Journal club: Martin et al, 2020

Enabling the future of colonoscopy with intelligent and autonomous magnetic manipulation

James W. Martin, Bruno Scaglioni, Joseph C. Norton,Venkataraman Subramanian, Alberto Arezzo, Keith L. Obstein, Pietro Valdastri

Nature Machine Intelligence (Volume: 2, September 2020)
DOI: http://doi.org/10.1109/LRA.2018.2812907

In this work, authors proposed a magnetic endoscope that can be controlled externally using a robotic arm such as the Kuka Robot that is equipped with a external permanent magnet. Refer to Fig. 1.   
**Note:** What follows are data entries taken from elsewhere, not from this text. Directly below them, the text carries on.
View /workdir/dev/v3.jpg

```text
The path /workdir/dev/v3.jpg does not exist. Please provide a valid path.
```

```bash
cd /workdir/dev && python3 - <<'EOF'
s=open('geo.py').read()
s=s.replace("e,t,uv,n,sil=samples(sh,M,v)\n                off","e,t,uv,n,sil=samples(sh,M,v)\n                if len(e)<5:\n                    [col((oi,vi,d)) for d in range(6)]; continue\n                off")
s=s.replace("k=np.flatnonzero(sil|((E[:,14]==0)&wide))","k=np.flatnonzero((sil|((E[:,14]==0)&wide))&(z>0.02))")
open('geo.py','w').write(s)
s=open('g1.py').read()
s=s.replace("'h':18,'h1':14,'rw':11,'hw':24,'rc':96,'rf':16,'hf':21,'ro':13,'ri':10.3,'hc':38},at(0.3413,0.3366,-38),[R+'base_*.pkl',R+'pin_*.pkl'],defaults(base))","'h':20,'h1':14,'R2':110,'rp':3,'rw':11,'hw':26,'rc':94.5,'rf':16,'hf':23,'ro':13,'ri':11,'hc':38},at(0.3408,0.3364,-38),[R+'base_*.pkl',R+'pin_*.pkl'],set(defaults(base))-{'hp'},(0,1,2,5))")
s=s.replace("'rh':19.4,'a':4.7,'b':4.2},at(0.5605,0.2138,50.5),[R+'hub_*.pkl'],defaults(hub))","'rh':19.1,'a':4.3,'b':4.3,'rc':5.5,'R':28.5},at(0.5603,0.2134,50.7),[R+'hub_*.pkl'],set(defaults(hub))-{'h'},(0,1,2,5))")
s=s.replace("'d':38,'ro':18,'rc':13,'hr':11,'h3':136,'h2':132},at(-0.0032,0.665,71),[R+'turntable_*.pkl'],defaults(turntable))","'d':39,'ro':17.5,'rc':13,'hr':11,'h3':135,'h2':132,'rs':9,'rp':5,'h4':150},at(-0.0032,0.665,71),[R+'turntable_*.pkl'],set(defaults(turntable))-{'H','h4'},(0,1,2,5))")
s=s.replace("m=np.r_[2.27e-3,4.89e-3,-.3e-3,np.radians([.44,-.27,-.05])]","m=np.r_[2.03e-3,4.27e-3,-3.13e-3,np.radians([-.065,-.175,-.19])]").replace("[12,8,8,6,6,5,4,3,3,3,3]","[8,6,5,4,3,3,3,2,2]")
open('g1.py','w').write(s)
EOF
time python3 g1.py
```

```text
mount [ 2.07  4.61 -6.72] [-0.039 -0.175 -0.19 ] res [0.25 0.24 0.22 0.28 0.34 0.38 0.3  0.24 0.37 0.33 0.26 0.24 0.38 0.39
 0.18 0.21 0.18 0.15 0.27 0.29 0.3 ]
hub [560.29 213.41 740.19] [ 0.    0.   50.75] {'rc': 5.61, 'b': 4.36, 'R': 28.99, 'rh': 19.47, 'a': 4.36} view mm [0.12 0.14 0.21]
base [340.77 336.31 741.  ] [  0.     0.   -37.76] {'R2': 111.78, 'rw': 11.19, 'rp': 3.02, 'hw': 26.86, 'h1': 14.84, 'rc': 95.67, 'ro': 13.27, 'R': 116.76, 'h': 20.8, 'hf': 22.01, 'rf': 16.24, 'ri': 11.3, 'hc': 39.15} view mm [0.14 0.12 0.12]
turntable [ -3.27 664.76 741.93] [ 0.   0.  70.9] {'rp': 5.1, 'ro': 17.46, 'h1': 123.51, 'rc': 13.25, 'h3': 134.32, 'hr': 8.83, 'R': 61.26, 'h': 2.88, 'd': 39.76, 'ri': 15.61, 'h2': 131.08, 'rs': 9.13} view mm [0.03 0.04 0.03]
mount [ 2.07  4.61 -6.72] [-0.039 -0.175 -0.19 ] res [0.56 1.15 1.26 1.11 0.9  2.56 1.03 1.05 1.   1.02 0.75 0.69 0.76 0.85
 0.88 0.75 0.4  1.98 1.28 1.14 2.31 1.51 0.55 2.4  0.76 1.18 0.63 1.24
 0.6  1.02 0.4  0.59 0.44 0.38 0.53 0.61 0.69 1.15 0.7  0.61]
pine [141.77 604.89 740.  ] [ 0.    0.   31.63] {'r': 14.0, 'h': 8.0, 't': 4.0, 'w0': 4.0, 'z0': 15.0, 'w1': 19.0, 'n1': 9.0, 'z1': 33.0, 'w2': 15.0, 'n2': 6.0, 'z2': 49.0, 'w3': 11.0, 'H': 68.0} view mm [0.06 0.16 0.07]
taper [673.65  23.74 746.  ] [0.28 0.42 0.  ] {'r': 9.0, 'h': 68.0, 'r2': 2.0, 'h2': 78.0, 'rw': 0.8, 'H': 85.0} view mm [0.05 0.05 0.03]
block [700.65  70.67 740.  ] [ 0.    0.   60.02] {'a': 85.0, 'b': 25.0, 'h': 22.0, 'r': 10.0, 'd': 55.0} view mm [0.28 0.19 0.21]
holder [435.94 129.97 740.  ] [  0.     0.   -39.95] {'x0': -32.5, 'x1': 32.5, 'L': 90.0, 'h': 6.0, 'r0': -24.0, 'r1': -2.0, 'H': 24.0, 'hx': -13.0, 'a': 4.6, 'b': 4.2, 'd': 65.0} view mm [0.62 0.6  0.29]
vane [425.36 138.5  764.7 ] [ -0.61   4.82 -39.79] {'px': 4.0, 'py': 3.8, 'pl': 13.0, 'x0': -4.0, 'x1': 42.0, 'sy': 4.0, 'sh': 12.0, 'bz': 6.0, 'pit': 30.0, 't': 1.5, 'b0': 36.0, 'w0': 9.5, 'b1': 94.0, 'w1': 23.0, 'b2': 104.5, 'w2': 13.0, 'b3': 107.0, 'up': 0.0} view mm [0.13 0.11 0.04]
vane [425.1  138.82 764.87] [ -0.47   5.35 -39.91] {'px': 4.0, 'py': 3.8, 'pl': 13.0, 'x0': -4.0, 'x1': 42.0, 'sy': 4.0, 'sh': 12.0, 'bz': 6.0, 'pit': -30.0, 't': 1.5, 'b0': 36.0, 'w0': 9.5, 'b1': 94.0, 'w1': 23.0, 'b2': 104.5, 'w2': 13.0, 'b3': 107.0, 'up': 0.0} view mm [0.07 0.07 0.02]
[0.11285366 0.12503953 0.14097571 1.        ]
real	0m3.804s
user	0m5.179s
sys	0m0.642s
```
Fig 1: Overview of the robotic magnetic flexible endoscope (MFE) system

The hypothesis of this work is that controlling magnetically manipulated endoscopes by introducing superior levels of intelligence and autonomy could increase their navigational performance. Hence, the authors describe three levels of autonomy

  1. The first layer is called direct robot operation. Here, the user manually controls the robot end effector through a 5 DoF joystick to manipulate the magnetic endoscope, no autonomy. This represents an elementary level of manual control whereby the user must themselves control variations in the interacting magnetic fields. So, he/she has to split their attention between the robot control and the video feed from the endoscope.
  2. In the second layer, the user inputs are directly focused on navigating the endoscope through the colon, while the system carries the burden of generating a suitable magnetic control action to accomplish the desired endoscope motion. Here, the user has to stay focused on the screen, and system carries out the required motion for the robot. This layer is called intelligent endoscope teleoperation.
  3. In the third layer, the system detects the lumen and carries out the required motion. This layer is called semi-autonomous navigation and it puts the user in a discrete control of the endoscope, and the user can override if desired.
Fig 2: Schematic overview of the control layers associated to autonomy levels

The authors validate their approach through benchtop and in-vivo experiments respectively. The work provides a demonstration of intelligent and autonomous control enabling non-expert users to successfully perform magnetic colonoscopy and with a duration comparable to standard FE. The study defines a framework to define the increasing levels of autonomy applied to robotic flexible endoscopy that have reduced the exertion of the user.

Discussion:

Following the presentation, ESRs discussed the results regarding the following points:

  1. Autonomous Navigation: ESRs working on path-planning approaches for the control of intraluminal procedures discussed of a common index/metrics used to determine the precision of the trajectories. In most cases, the trajectory taken by surgeon varies from surgeon to surgeon, however until the trajectory does not lead to complications such as perforation or bleeding, and roughly takes the average time, it is considered safe. Further discussion was carried out on pros and cons of planning methods such as Centerline method, Reinforcement learning
  2. Image processing algorithm: One of the main points remarked was that the experiments conducted in this paper used controlled environment such as synthetic phantoms, cleaned pig bowels. This reduces the noise that is usually found in colonoscopy scenarios. This point needs to be addressed with more realistic images.
  3. Actuation methods for magnetic endoscopy: One of important point commented were whether magnetic actuation could work in real clinical scenarios as magnetic endoscope requires high bending forces.
  4. There were questions raised in regard to the ethical aspects of the adoption of the superior levels of autonomous system.